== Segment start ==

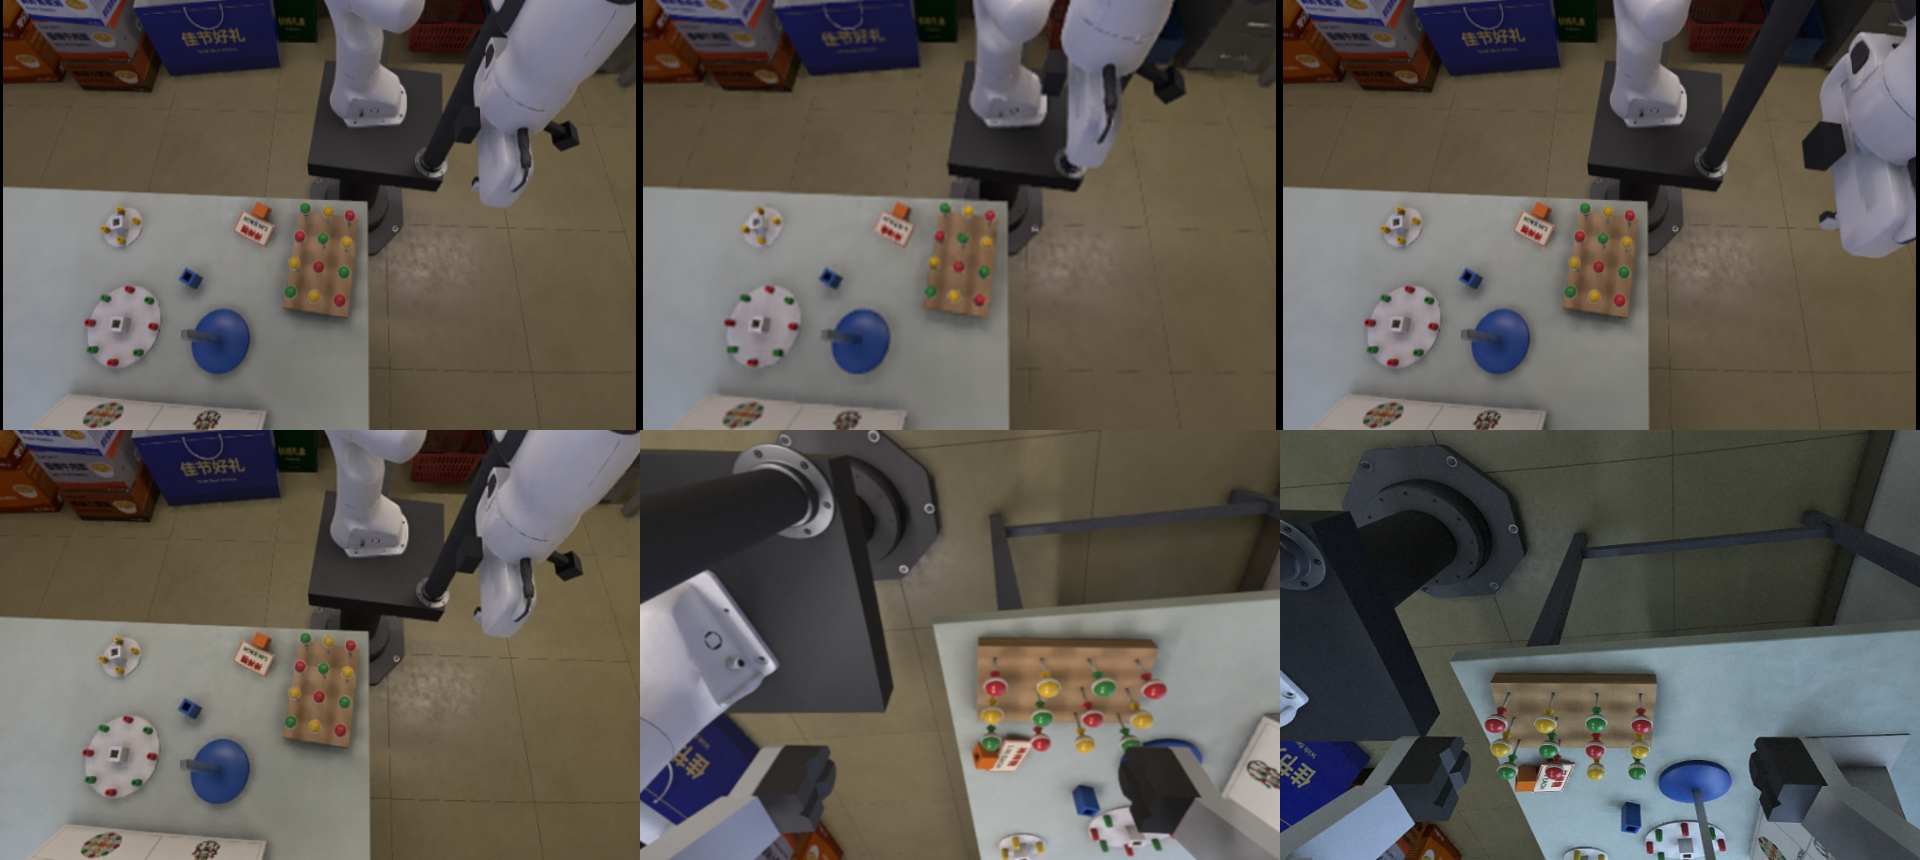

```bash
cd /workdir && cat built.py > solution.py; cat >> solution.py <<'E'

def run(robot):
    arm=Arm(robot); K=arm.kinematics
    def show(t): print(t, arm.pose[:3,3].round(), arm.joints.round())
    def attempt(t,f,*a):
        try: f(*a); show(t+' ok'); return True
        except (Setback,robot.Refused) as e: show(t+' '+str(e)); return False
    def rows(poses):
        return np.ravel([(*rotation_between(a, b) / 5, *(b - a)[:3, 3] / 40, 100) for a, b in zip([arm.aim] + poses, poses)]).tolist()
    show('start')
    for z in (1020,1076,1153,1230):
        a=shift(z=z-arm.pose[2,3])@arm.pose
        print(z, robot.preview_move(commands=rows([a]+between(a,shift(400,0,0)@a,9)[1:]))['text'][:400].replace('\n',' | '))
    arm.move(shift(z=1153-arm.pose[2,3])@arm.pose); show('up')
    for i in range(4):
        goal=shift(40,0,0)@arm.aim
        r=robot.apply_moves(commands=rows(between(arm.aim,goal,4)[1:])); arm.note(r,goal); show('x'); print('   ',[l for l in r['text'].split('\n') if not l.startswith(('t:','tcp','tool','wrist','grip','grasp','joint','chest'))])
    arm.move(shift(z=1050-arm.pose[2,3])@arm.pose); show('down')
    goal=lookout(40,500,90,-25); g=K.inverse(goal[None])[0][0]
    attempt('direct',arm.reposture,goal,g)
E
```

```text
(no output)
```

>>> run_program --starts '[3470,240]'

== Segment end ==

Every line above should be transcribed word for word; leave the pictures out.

```bash
cd /workdir && cat built.py > solution.py; cat >> solution.py <<'E'

def run(robot):
    arm=Arm(robot); K=arm.kinematics
    def show(t): print(t, arm.pose[:3,3].round(), arm.joints.round())
    def attempt(t,f,*a):
        try: f(*a); show(t+' ok'); return True
        except (Setback,robot.Refused) as e: show(t+' '+str(e)); return False
    def rows(poses):
        return np.ravel([(*rotation_between(a, b) / 5, *(b - a)[:3, 3] / 40, 100) for a, b in zip([arm.aim] + poses, poses)]).tolist()
    show('start')
    for z in (1020,1076,1153,1230):
        a=shift(z=z-arm.pose[2,3])@arm.pose
        print(z, robot.preview_move(commands=rows([a]+between(a,shift(400,0,0)@a,9)[1:]))['text'][:400].replace('\n',' | '))
    arm.move(shift(z=1153-arm.pose[2,3])@arm.pose); show('up')
    for i in range(4):
        goal=shift(40,0,0)@arm.aim
        r=robot.apply_moves(commands=rows(between(arm.aim,goal,4)[1:])); arm.note(r,goal); show('x'); print('   ',[l for l in r['text'].split('\n') if not l.startswith(('t:','tcp','tool','wrist','grip','grasp','joint','chest'))])
    arm.move(shift(z=1050-arm.pose[2,3])@arm.pose); show('down')
    goal=lookout(40,500,90,-25); g=K.inverse(goal[None])[0][0]
    attempt('direct',arm.reposture,goal,g)
E
```

```text
(no output)
```

>>> run_program --starts '[3470,240]'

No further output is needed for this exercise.